On average, a 21-year-old African-American
single mother who earns approximately $20,000 per year (the current
average income for African-American females) can expect to receive
a rate of return from Social Security of only 1.2 percent. If the
amount that she and her employer paid in Social Security taxes had
instead been invested in U.S. government bonds, she would receive a
return of approximately 3 percent--$93,000 more than she would get
from Social Security--for her retirement. Had the money she spent
for Social Security taxes been invested in a portfolio comprised of
50 percent government bonds and 50 percent stock index funds, she
would have earned nearly $383,000 (before taxes) for
retirement--$192,000 more than she would get from Social
Security.
Because of their lower life expectancy,
African-Americans are hit especially hard by the inability to
include their lifetime investments in the Social Security system in
their estates. Except in situations where a worker leaves behind
young children or a spouse who has lower benefits, the money
invested by low-income minority employees will permanently leave
their family and community at the time of their death and instead
benefit others with longer life spans.
With regard to disability benefits, while
it is true that African-Americans and other minority groups do
receive proportionately greater benefits than non-minority workers,
Social Security's disability program is a separate program that is
financed by its own tax and has its own trust fund. The fact that
minority workers do better under Social Security's disability
program does not make up for the fact that they do much worse than
non-minority workers under its larger retirement income
program.
Moreover, Social Security should not be
considered simply as an insurance program any more than workers
would view their 401(k) plans as "insurance." Workers view Social
Security as they would any other retirement plan and see it as a
way to provide income after retirement. Therefore, the Social
Security system should be measured against other alternatives with
regard to its capacity to function as a cost-effective source of
retirement income.
Conclusion
America's workers deserve a more
informative, less partisan debate on Social Security reform than
they are getting. While the current system may be able to pay for
all the benefits that it has promised today's older workers and
those who have already retired, it cannot do so for younger
workers.
There are only three ways to avoid an
impending crisis of Social Security: (1) raise taxes, (2) reduce
benefits promised to younger workers, or (3) make payroll taxes
work harder and bring greater returns by allowing workers to invest
all or a part of them in stocks or bonds through personal
retirement accounts. While the first two options would make Social
Security returns even lower than they are today, the third has the
potential not only to address the impending insolvency of the
system, but also to improve retirement incomes and help to close
the gap between the payments promised by the system and the amounts
that it is able to pay. Put simply, investments in stocks and bonds
through personal retirement accounts can give workers a much higher
rate of return than the current form of Social Security can
offer.
The
debate regarding Social Security reform is not an academic
exercise, nor should it be used as a political ploy.
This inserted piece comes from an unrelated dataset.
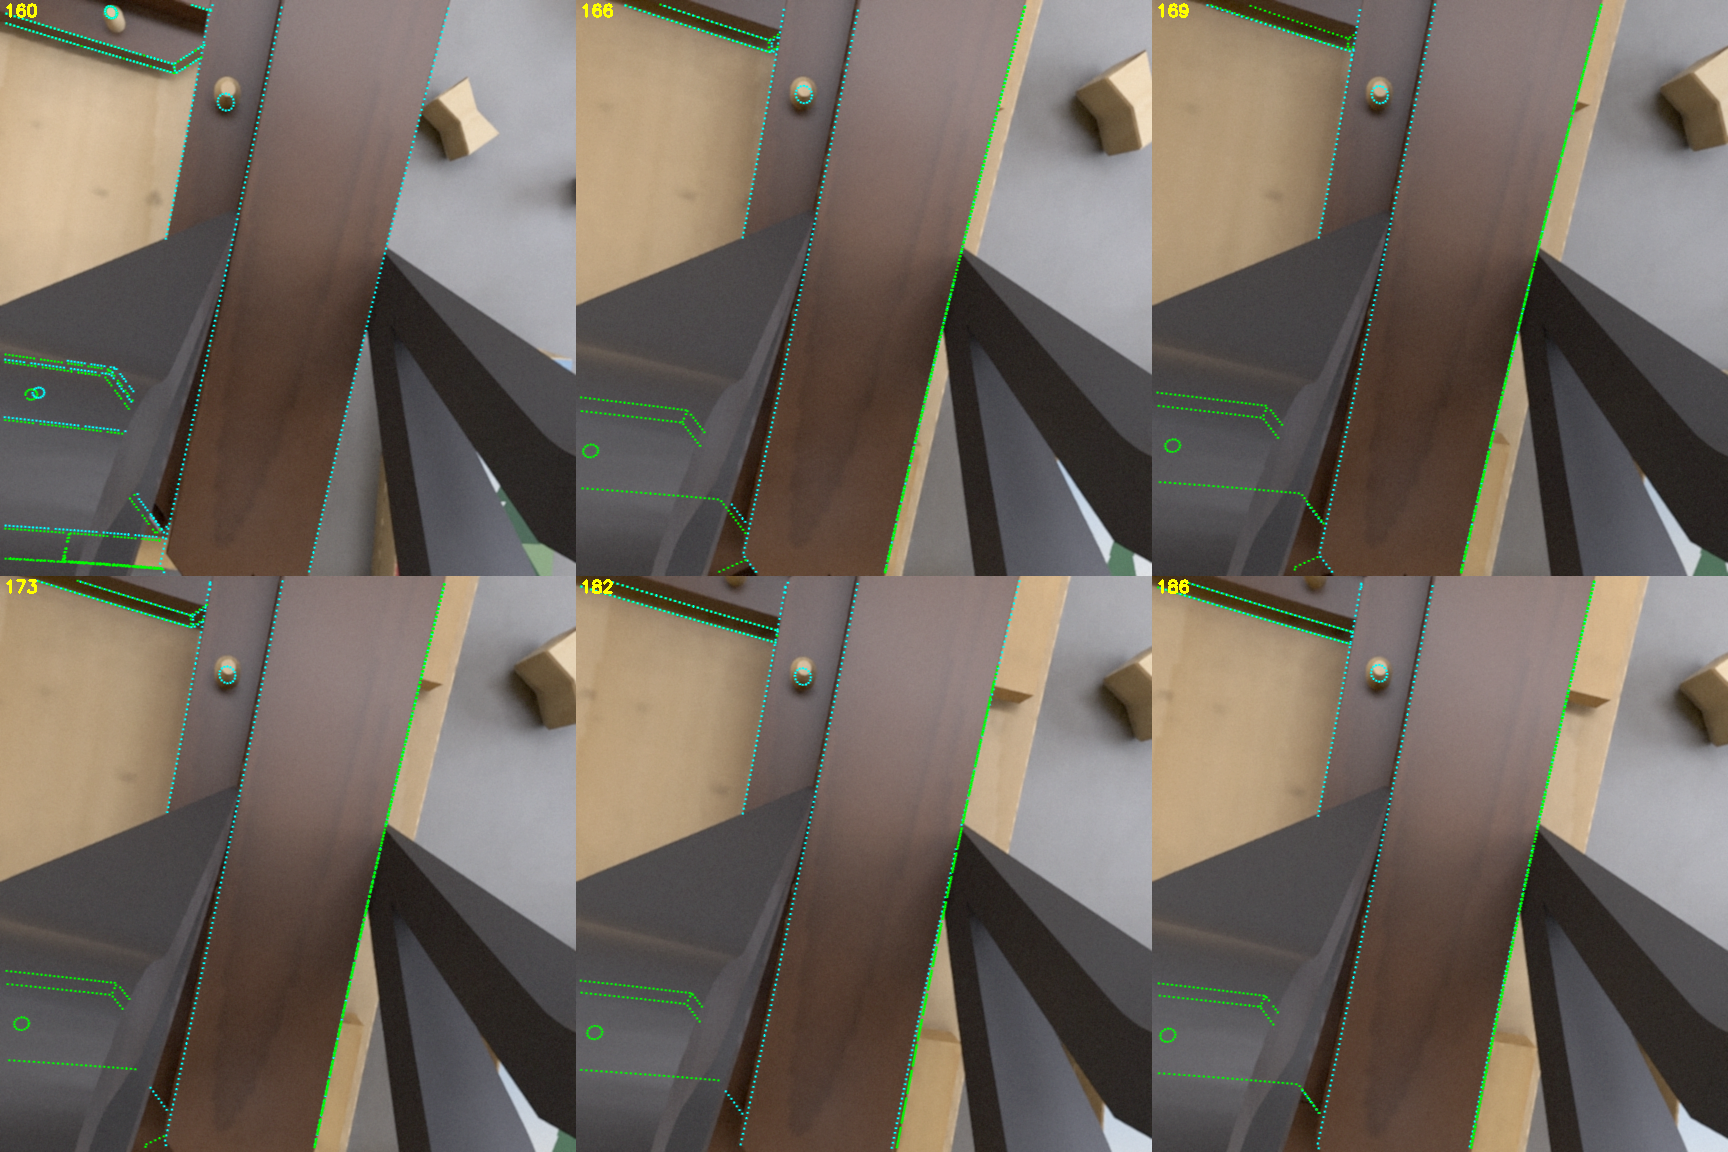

The results of
this debate will determine whether or not younger workers and their
children will be able to receive retirement benefits that are
comparable to those enjoyed by their parents.
The
various myths and scare tactics that have emerged in the course of
the debate do not alter the unpleasant realities that will confront
American workers unless some type of reform in the system is
implemented. It is time to debunk and put aside the myths that have
been stumbling blocks in a quest for authentic, effective, and
critically needed Social Security reform.
--David C.
John is a Research Fellow at The Heritage Foundation.